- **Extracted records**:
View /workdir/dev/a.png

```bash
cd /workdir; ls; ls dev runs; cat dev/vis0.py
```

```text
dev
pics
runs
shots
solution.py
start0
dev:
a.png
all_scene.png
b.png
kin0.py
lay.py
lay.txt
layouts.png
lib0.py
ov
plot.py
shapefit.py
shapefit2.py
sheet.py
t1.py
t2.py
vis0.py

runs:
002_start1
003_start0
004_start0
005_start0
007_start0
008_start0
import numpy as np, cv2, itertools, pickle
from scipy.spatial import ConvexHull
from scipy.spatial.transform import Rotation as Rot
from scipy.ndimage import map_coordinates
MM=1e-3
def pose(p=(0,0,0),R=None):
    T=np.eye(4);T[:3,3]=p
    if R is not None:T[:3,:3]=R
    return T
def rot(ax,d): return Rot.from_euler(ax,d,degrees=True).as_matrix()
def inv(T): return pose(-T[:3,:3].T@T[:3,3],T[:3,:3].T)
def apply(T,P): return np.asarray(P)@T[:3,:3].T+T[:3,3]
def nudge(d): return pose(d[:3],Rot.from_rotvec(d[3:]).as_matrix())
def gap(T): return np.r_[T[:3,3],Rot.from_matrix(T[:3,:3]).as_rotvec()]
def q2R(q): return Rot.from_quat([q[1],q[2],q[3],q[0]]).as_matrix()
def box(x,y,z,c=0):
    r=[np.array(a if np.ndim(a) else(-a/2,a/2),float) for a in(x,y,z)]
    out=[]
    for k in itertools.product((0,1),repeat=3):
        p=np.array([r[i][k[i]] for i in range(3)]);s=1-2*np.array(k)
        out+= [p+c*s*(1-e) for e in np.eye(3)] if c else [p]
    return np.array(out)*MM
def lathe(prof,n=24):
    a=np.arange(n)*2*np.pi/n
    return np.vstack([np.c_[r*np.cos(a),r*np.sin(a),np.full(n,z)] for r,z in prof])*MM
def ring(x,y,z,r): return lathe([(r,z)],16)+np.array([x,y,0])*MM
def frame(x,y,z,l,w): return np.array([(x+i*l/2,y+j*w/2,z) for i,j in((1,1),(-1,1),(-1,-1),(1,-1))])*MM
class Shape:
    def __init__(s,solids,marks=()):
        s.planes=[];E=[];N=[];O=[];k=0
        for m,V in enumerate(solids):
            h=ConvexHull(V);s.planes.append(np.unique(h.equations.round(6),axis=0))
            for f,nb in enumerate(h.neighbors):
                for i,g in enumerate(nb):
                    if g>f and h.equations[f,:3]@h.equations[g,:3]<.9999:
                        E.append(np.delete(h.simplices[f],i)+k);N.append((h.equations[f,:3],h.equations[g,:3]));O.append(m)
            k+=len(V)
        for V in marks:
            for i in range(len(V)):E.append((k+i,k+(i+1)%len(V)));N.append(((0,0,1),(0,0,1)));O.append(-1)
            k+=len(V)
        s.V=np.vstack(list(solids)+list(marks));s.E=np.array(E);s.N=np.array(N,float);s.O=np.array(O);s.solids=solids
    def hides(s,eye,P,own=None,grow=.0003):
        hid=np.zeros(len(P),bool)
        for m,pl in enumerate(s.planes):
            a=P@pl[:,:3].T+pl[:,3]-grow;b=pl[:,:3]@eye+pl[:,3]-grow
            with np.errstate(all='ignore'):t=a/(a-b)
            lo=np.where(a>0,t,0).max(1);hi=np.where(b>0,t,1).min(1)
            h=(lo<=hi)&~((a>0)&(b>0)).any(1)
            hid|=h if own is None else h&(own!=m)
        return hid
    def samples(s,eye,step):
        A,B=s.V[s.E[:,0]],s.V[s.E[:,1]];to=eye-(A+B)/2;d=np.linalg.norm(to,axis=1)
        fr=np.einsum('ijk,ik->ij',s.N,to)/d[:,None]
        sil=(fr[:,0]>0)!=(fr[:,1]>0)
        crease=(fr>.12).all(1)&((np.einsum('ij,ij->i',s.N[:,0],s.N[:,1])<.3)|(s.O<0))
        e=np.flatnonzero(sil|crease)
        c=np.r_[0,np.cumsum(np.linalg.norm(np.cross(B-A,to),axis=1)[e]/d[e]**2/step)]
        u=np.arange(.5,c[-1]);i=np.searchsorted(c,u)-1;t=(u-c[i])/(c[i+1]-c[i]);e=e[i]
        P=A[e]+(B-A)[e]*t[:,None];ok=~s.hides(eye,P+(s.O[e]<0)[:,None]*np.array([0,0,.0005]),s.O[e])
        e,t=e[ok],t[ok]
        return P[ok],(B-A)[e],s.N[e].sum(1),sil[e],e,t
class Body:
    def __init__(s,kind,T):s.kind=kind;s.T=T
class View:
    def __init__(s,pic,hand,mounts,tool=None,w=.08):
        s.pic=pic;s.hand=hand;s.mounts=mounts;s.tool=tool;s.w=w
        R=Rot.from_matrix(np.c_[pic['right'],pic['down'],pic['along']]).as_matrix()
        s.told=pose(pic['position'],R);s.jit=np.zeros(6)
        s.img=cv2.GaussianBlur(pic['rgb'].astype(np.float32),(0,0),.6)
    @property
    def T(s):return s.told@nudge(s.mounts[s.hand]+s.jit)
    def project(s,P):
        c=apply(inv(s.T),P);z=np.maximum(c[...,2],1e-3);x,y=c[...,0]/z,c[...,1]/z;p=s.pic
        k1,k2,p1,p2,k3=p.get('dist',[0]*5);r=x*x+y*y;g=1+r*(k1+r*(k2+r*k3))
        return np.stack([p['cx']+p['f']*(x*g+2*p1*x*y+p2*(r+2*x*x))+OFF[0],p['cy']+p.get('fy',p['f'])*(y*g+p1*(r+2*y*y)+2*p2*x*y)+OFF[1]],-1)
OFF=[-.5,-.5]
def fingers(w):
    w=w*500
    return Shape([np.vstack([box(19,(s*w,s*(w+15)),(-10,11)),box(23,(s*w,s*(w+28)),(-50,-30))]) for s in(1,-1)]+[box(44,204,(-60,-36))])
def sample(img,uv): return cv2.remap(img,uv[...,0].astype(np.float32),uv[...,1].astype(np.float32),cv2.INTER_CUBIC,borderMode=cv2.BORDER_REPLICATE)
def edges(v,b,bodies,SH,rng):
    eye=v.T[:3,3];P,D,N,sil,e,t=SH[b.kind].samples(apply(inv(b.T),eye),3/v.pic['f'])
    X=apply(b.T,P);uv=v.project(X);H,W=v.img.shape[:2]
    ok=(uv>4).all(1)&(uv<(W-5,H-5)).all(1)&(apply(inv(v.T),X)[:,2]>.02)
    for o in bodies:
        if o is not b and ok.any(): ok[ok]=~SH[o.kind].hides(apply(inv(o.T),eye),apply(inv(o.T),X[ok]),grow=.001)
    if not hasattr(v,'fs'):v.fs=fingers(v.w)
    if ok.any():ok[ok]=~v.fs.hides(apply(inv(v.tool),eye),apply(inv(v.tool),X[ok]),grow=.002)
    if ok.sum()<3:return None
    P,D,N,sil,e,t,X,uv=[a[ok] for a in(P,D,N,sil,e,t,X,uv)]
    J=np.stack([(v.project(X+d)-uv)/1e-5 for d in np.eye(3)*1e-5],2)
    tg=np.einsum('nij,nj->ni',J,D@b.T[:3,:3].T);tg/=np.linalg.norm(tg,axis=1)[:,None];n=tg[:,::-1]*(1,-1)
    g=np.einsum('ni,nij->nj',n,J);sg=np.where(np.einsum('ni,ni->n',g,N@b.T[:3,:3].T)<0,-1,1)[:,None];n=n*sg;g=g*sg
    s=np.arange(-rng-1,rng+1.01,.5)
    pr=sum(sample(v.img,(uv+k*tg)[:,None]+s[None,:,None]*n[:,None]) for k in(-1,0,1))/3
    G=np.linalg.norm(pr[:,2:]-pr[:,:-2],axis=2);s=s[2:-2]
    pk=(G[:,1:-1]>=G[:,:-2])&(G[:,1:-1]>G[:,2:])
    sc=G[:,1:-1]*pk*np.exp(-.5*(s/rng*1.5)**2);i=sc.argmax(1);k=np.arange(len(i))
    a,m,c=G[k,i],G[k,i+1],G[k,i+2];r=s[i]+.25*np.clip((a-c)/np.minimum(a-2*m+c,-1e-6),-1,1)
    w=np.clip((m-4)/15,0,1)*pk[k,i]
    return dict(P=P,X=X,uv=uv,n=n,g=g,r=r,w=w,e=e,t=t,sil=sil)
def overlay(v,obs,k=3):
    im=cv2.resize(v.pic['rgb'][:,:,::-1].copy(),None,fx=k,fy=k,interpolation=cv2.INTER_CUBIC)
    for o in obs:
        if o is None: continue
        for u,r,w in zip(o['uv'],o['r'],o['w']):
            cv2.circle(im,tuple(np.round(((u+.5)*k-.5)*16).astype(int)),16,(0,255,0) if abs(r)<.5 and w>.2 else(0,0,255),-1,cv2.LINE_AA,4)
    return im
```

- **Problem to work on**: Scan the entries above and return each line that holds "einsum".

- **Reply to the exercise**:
        fr=np.einsum('ijk,ik->ij',s.N,to)/d[:,None]
        crease=(fr>.12).all(1)&((np.einsum('ij,ij->i',s.N[:,0],s.N[:,1])<.3)|(s.O<0))
    tg=np.einsum('nij,nj->ni',J,D@b.T[:3,:3].T);tg/=np.linalg.norm(tg,axis=1)[:,None];n=tg[:,::-1]*(1,-1)
    g=np.einsum('ni,nij->nj',n,J);sg=np.where(np.einsum('ni,ni->n',g,N@b.T[:3,:3].T)<0,-1,1)[:,None];n=n*sg;g=g*sg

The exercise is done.